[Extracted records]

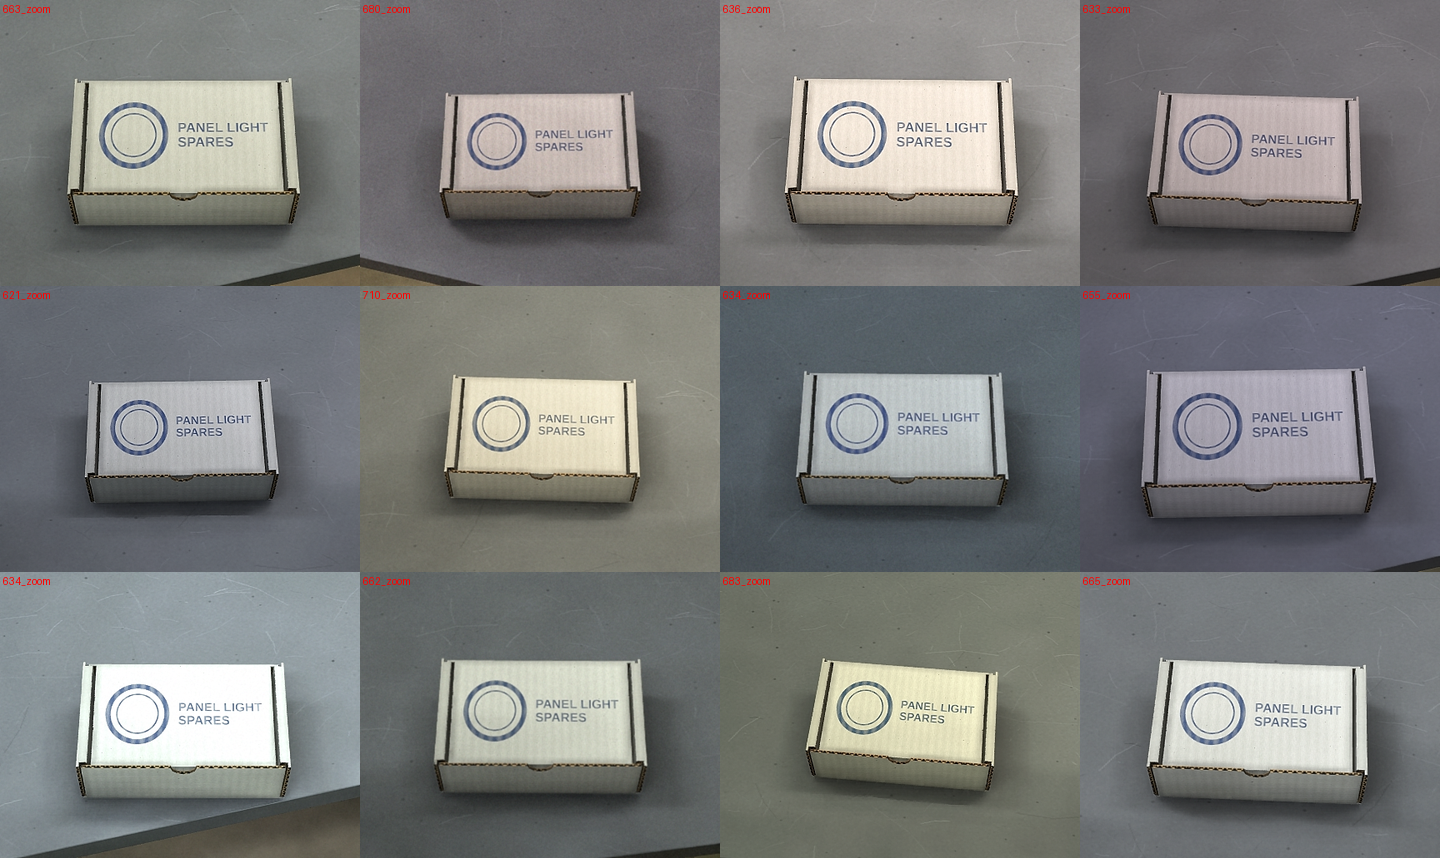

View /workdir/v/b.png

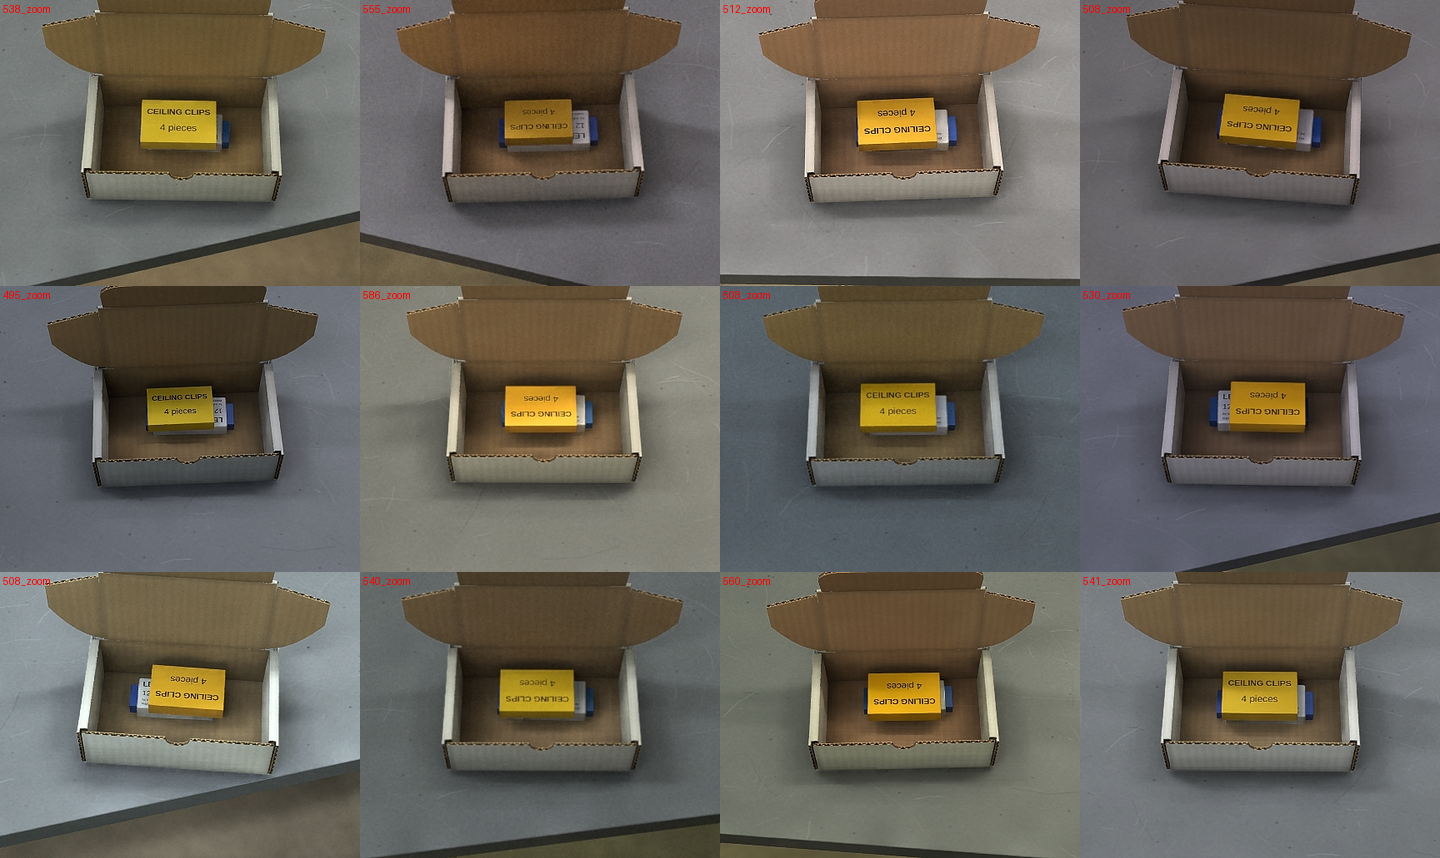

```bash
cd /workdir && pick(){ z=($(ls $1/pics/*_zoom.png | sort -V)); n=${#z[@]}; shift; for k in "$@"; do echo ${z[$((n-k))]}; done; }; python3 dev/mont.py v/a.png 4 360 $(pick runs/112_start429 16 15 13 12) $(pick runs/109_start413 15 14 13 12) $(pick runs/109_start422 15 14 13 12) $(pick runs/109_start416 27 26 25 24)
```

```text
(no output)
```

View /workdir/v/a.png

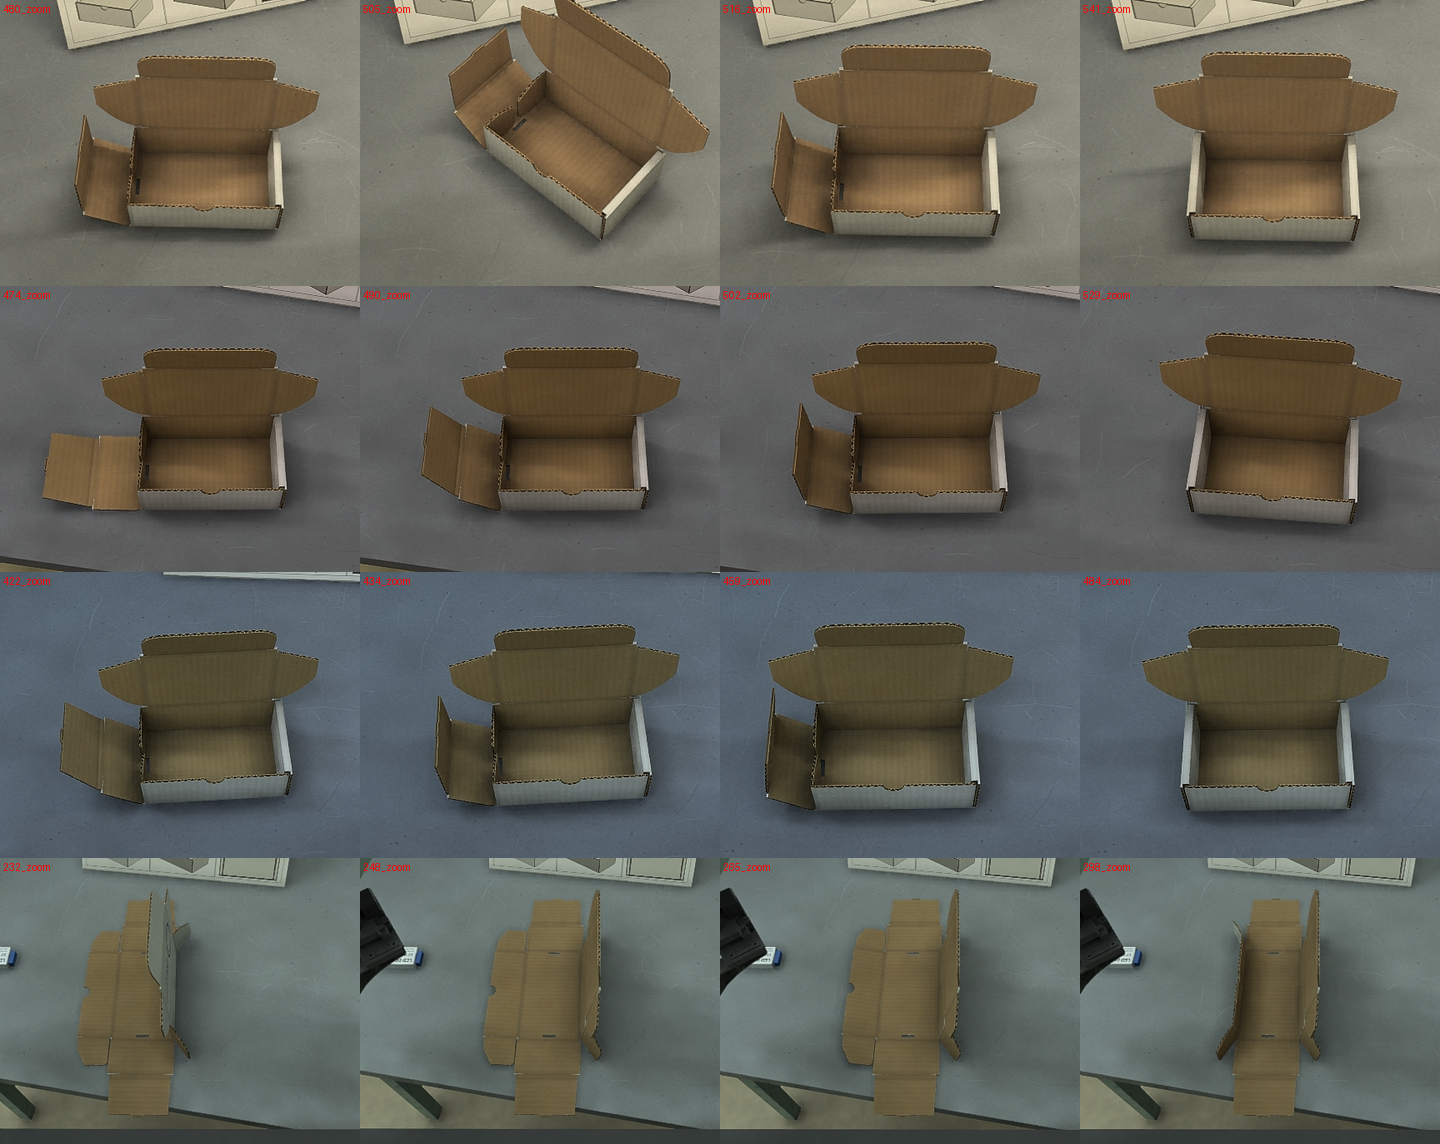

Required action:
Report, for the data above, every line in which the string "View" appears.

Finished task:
View /workdir/v/b.png
View /workdir/v/a.png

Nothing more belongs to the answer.